四十三章 遍用(遍く用いることができるもの)
天下の至柔(しじゅう)は天下の至堅(しけん)に馳騁(ちてい)す。
有ること無きは 間 無きに入る。
吾、是を以て無為の益有ることを知る。
不言の教え、無為の益は天下此に及ぶこと希なり。
この章は、無為の益と、不言の教えの妙用を、水をたとえに引き、柔軟、謙虚の態度が、偉大なる働きをなし遂げることに、如何に役立つものであるかを説く。
「至柔」とは、水である。
「至堅」とは、金石である。水はよく堅を貫き、剛に入り、あら
ゆるところに通じる。
「有ること無き」とは、道をいう。道には形質がない。ゆえに、
よく無間に出入して、神を群生に通す。
以上のことから、人の考えを、相手の人に教えようとするときは、相手の人の考えと、衝突することのないように工夫すべきである。
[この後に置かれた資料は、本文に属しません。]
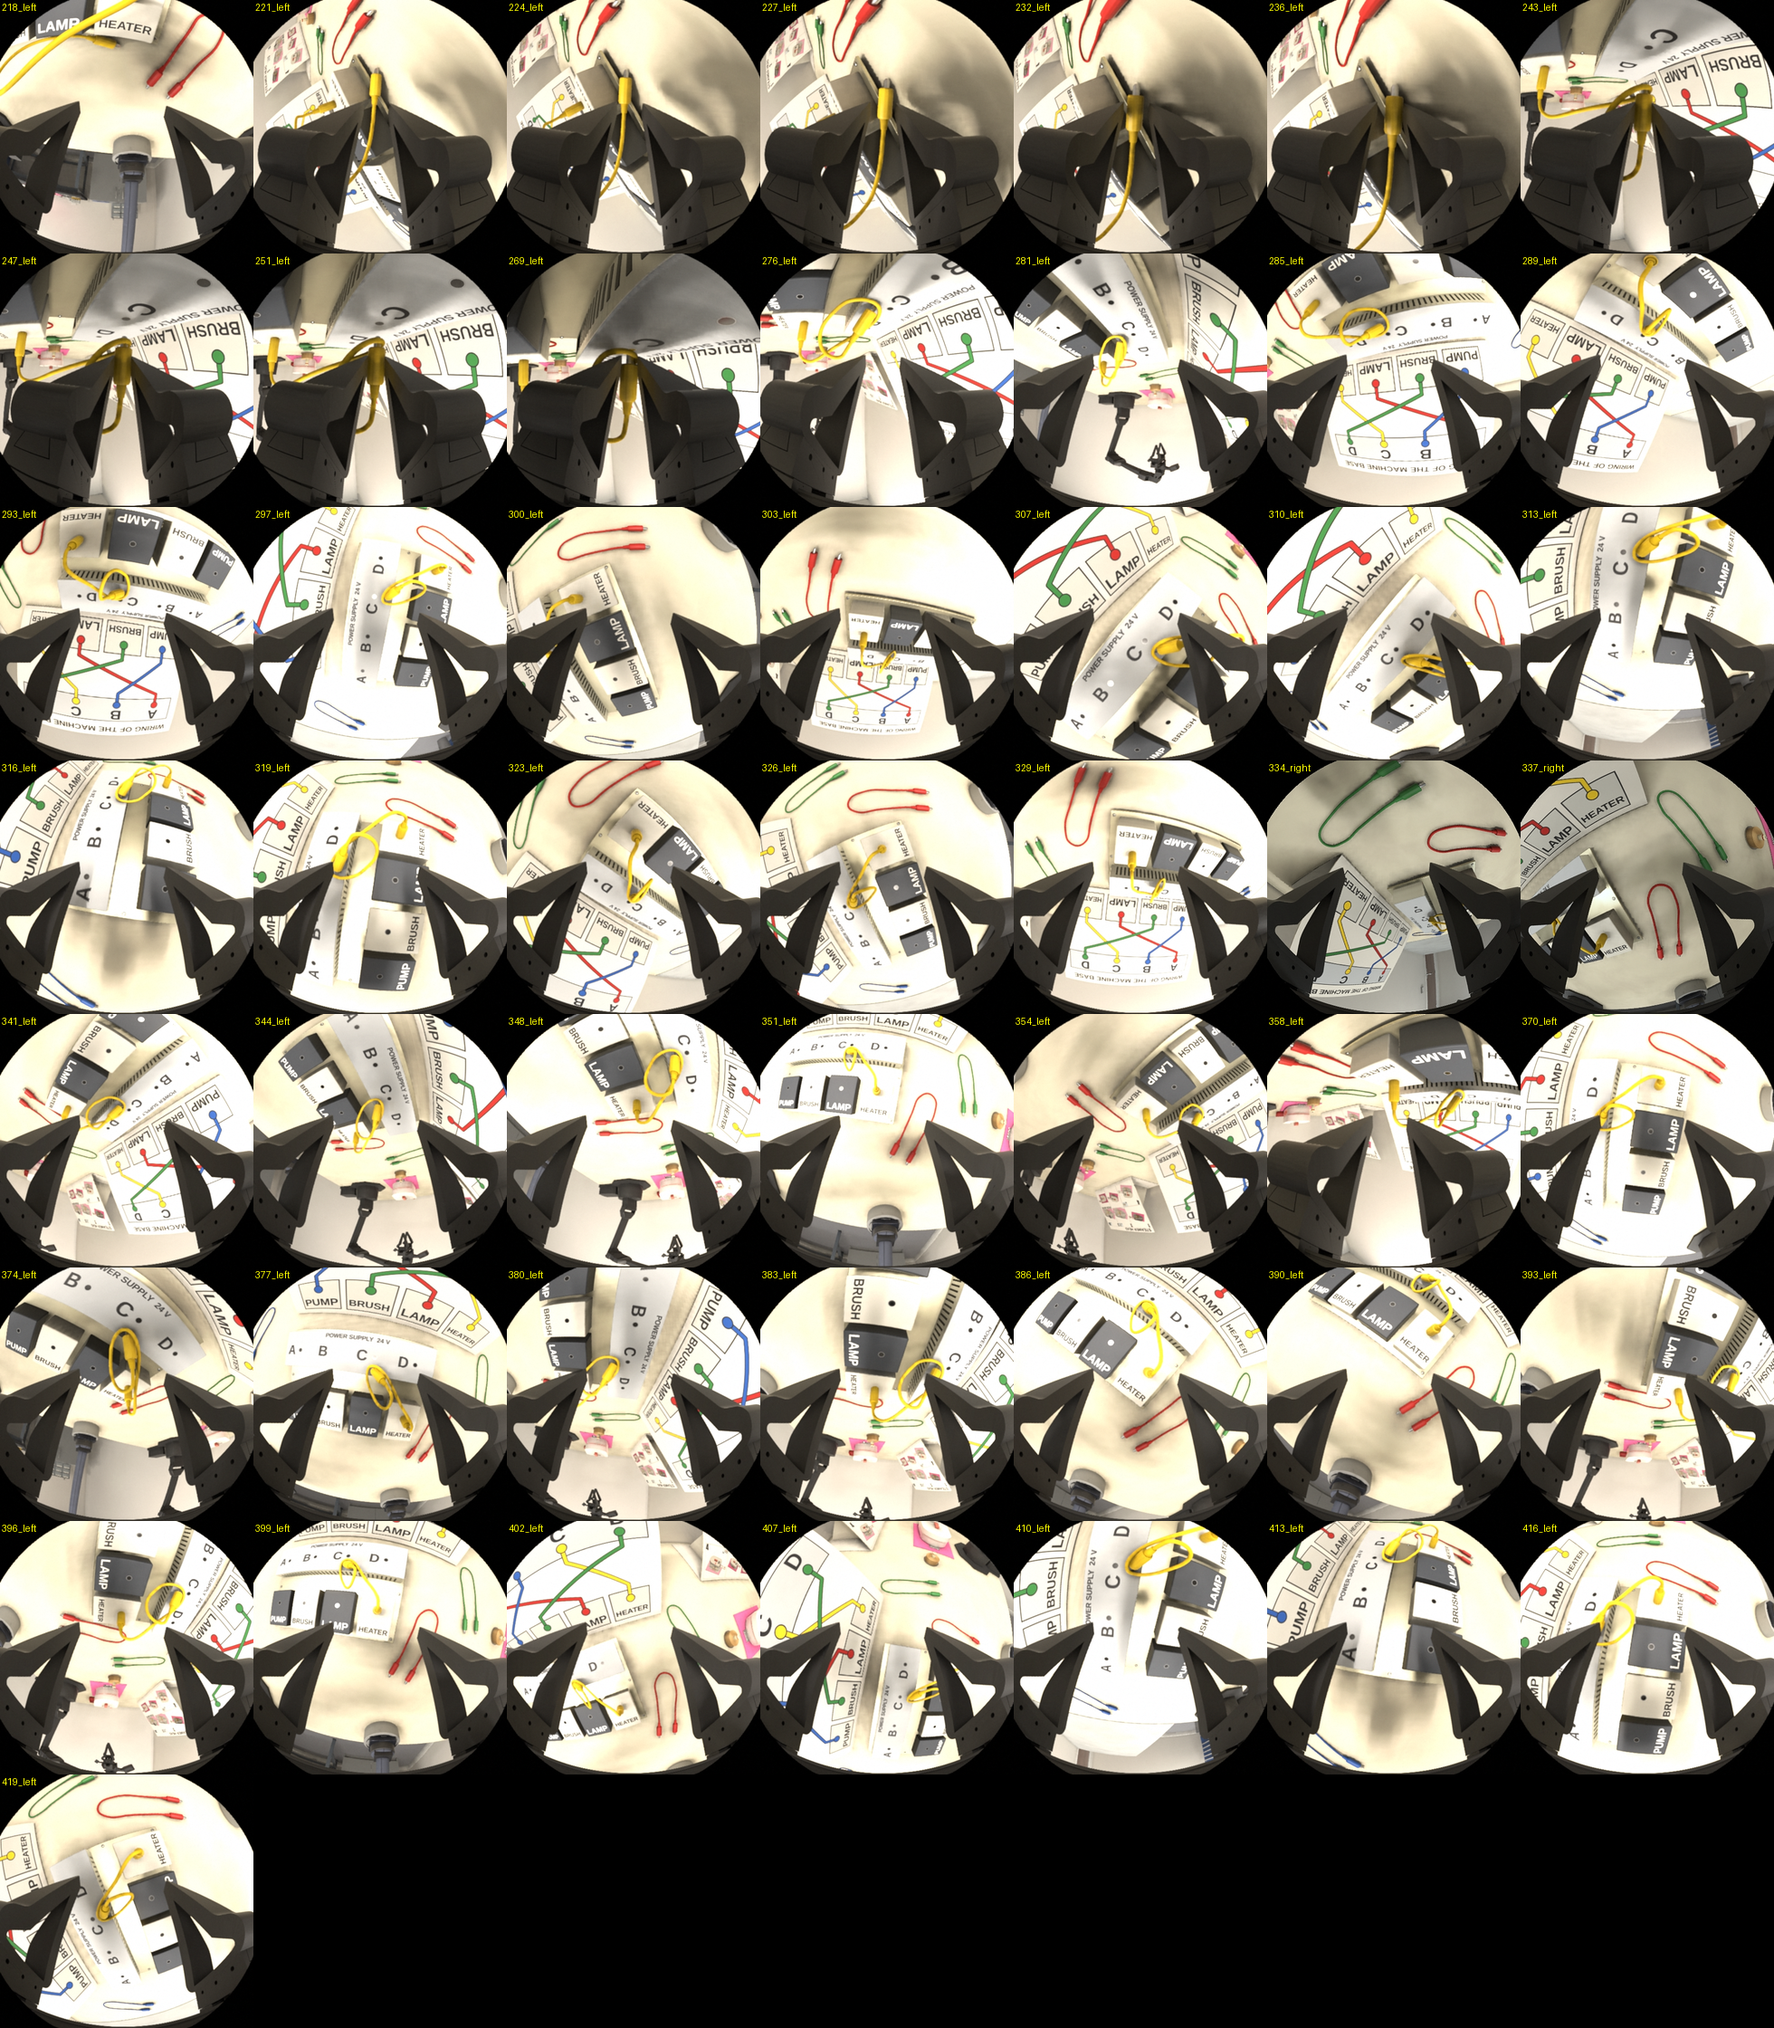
そのためには、教えるべきことは細かく分解し、誰のものでもないようにして、その中から相手が自由に選び出し、相手が自ら工夫し、自得なし得たと思うようになすべきである。
不言の教えは、自分の考えを、言葉でもって、人におしつけるようにしないで、相手が、こちらの伝えたいことを、自然に自得するように仕向けるのをいう。
無為は、作為的でなく、自然で、目立たないように行われることをいう。